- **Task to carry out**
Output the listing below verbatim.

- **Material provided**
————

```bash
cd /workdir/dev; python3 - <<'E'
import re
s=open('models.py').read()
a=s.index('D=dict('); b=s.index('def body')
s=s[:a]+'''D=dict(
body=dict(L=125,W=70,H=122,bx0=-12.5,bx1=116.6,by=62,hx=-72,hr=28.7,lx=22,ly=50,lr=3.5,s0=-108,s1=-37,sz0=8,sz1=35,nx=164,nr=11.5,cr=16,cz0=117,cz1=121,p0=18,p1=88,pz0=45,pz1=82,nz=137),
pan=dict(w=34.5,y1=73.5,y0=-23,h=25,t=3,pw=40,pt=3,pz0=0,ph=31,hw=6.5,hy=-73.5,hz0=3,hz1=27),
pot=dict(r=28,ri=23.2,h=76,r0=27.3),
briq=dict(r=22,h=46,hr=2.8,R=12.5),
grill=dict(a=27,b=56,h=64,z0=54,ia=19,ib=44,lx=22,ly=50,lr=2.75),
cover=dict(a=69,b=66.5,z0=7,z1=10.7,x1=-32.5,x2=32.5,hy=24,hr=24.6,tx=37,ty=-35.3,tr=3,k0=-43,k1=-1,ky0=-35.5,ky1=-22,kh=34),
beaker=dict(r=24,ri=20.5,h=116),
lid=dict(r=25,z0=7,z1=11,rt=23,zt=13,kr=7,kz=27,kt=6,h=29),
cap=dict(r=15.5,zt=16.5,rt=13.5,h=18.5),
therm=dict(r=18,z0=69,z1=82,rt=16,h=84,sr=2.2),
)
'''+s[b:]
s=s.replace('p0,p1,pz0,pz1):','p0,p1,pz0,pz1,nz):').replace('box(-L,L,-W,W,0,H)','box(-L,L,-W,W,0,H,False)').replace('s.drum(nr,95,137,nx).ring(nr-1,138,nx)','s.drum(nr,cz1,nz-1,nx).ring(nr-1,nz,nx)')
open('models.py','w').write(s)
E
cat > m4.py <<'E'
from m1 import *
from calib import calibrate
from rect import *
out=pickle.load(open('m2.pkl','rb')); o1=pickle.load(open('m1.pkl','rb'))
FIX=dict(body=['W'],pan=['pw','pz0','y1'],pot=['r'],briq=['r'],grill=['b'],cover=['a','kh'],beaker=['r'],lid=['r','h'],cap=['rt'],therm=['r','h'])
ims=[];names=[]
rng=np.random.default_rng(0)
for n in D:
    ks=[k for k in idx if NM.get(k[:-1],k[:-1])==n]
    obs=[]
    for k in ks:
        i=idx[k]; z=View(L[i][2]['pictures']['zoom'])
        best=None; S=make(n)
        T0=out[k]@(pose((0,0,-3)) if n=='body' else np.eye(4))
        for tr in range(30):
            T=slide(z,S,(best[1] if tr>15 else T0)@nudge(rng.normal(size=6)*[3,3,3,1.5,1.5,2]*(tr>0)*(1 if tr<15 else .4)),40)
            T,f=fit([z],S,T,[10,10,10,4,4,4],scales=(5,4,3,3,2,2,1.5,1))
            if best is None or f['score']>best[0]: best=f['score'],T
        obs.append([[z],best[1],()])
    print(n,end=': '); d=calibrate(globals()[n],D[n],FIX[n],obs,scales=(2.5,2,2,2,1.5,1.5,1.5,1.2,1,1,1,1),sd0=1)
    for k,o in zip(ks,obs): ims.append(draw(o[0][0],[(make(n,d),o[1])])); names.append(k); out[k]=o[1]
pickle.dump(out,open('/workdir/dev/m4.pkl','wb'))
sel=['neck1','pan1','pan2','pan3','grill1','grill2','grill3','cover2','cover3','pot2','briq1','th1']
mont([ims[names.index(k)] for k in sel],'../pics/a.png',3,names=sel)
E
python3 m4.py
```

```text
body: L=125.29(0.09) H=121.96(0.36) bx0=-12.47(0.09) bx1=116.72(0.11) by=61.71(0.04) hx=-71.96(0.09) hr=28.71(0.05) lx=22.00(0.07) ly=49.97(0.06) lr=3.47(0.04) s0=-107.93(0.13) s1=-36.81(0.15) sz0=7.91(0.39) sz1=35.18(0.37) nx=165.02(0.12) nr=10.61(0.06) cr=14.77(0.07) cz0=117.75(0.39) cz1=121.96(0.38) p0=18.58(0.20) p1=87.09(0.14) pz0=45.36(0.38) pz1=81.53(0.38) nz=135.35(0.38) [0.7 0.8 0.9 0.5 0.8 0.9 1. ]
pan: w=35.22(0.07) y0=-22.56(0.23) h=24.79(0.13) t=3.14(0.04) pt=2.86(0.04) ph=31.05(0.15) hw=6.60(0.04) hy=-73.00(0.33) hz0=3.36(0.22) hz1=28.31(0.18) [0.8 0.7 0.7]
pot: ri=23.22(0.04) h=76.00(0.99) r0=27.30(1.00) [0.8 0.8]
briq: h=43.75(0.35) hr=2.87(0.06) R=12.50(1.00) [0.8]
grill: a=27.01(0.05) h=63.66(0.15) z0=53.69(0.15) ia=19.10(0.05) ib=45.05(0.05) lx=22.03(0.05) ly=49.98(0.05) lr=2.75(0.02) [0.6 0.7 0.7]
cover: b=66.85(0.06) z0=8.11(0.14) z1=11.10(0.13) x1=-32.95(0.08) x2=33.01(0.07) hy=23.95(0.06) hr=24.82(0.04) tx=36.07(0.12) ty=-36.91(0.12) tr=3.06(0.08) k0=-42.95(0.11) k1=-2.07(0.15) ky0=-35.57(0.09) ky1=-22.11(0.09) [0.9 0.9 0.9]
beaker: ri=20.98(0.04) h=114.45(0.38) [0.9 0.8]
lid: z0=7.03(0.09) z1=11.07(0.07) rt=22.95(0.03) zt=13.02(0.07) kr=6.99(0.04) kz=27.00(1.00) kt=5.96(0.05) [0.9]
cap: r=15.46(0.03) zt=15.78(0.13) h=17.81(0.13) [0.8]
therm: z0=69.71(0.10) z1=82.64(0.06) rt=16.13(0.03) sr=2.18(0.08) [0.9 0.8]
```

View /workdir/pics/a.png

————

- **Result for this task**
```bash
cd /workdir/dev; python3 - <<'E'
import re
s=open('models.py').read()
a=s.index('D=dict('); b=s.index('def body')
s=s[:a]+'''D=dict(
body=dict(L=125,W=70,H=122,bx0=-12.5,bx1=116.6,by=62,hx=-72,hr=28.7,lx=22,ly=50,lr=3.5,s0=-108,s1=-37,sz0=8,sz1=35,nx=164,nr=11.5,cr=16,cz0=117,cz1=121,p0=18,p1=88,pz0=45,pz1=82,nz=137),
pan=dict(w=34.5,y1=73.5,y0=-23,h=25,t=3,pw=40,pt=3,pz0=0,ph=31,hw=6.5,hy=-73.5,hz0=3,hz1=27),
pot=dict(r=28,ri=23.2,h=76,r0=27.3),
briq=dict(r=22,h=46,hr=2.8,R=12.5),
grill=dict(a=27,b=56,h=64,z0=54,ia=19,ib=44,lx=22,ly=50,lr=2.75),
cover=dict(a=69,b=66.5,z0=7,z1=10.7,x1=-32.5,x2=32.5,hy=24,hr=24.6,tx=37,ty=-35.3,tr=3,k0=-43,k1=-1,ky0=-35.5,ky1=-22,kh=34),
beaker=dict(r=24,ri=20.5,h=116),
lid=dict(r=25,z0=7,z1=11,rt=23,zt=13,kr=7,kz=27,kt=6,h=29),
cap=dict(r=15.5,zt=16.5,rt=13.5,h=18.5),
therm=dict(r=18,z0=69,z1=82,rt=16,h=84,sr=2.2),
)
'''+s[b:]
s=s.replace('p0,p1,pz0,pz1):','p0,p1,pz0,pz1,nz):').replace('box(-L,L,-W,W,0,H)','box(-L,L,-W,W,0,H,False)').replace('s.drum(nr,95,137,nx).ring(nr-1,138,nx)','s.drum(nr,cz1,nz-1,nx).ring(nr-1,nz,nx)')
open('models.py','w').write(s)
E
cat > m4.py <<'E'
from m1 import *
from calib import calibrate
from rect import *
out=pickle.load(open('m2.pkl','rb')); o1=pickle.load(open('m1.pkl','rb'))
FIX=dict(body=['W'],pan=['pw','pz0','y1'],pot=['r'],briq=['r'],grill=['b'],cover=['a','kh'],beaker=['r'],lid=['r','h'],cap=['rt'],therm=['r','h'])
ims=[];names=[]
rng=np.random.default_rng(0)
for n in D:
    ks=[k for k in idx if NM.get(k[:-1],k[:-1])==n]
    obs=[]
    for k in ks:
        i=idx[k]; z=View(L[i][2]['pictures']['zoom'])
        best=None; S=make(n)
        T0=out[k]@(pose((0,0,-3)) if n=='body' else np.eye(4))
        for tr in range(30):
            T=slide(z,S,(best[1] if tr>15 else T0)@nudge(rng.normal(size=6)*[3,3,3,1.5,1.5,2]*(tr>0)*(1 if tr<15 else .4)),40)
            T,f=fit([z],S,T,[10,10,10,4,4,4],scales=(5,4,3,3,2,2,1.5,1))
            if best is None or f['score']>best[0]: best=f['score'],T
        obs.append([[z],best[1],()])
    print(n,end=': '); d=calibrate(globals()[n],D[n],FIX[n],obs,scales=(2.5,2,2,2,1.5,1.5,1.5,1.2,1,1,1,1),sd0=1)
    for k,o in zip(ks,obs): ims.append(draw(o[0][0],[(make(n,d),o[1])])); names.append(k); out[k]=o[1]
pickle.dump(out,open('/workdir/dev/m4.pkl','wb'))
sel=['neck1','pan1','pan2','pan3','grill1','grill2','grill3','cover2','cover3','pot2','briq1','th1']
mont([ims[names.index(k)] for k in sel],'../pics/a.png',3,names=sel)
E
python3 m4.py
```

```text
body: L=125.29(0.09) H=121.96(0.36) bx0=-12.47(0.09) bx1=116.72(0.11) by=61.71(0.04) hx=-71.96(0.09) hr=28.71(0.05) lx=22.00(0.07) ly=49.97(0.06) lr=3.47(0.04) s0=-107.93(0.13) s1=-36.81(0.15) sz0=7.91(0.39) sz1=35.18(0.37) nx=165.02(0.12) nr=10.61(0.06) cr=14.77(0.07) cz0=117.75(0.39) cz1=121.96(0.38) p0=18.58(0.20) p1=87.09(0.14) pz0=45.36(0.38) pz1=81.53(0.38) nz=135.35(0.38) [0.7 0.8 0.9 0.5 0.8 0.9 1. ]
pan: w=35.22(0.07) y0=-22.56(0.23) h=24.79(0.13) t=3.14(0.04) pt=2.86(0.04) ph=31.05(0.15) hw=6.60(0.04) hy=-73.00(0.33) hz0=3.36(0.22) hz1=28.31(0.18) [0.8 0.7 0.7]
pot: ri=23.22(0.04) h=76.00(0.99) r0=27.30(1.00) [0.8 0.8]
briq: h=43.75(0.35) hr=2.87(0.06) R=12.50(1.00) [0.8]
grill: a=27.01(0.05) h=63.66(0.15) z0=53.69(0.15) ia=19.10(0.05) ib=45.05(0.05) lx=22.03(0.05) ly=49.98(0.05) lr=2.75(0.02) [0.6 0.7 0.7]
cover: b=66.85(0.06) z0=8.11(0.14) z1=11.10(0.13) x1=-32.95(0.08) x2=33.01(0.07) hy=23.95(0.06) hr=24.82(0.04) tx=36.07(0.12) ty=-36.91(0.12) tr=3.06(0.08) k0=-42.95(0.11) k1=-2.07(0.15) ky0=-35.57(0.09) ky1=-22.11(0.09) [0.9 0.9 0.9]
beaker: ri=20.98(0.04) h=114.45(0.38) [0.9 0.8]
lid: z0=7.03(0.09) z1=11.07(0.07) rt=22.95(0.03) zt=13.02(0.07) kr=6.99(0.04) kz=27.00(1.00) kt=5.96(0.05) [0.9]
cap: r=15.46(0.03) zt=15.78(0.13) h=17.81(0.13) [0.8]
therm: z0=69.71(0.10) z1=82.64(0.06) rt=16.13(0.03) sr=2.18(0.08) [0.9 0.8]
```

View /workdir/pics/a.png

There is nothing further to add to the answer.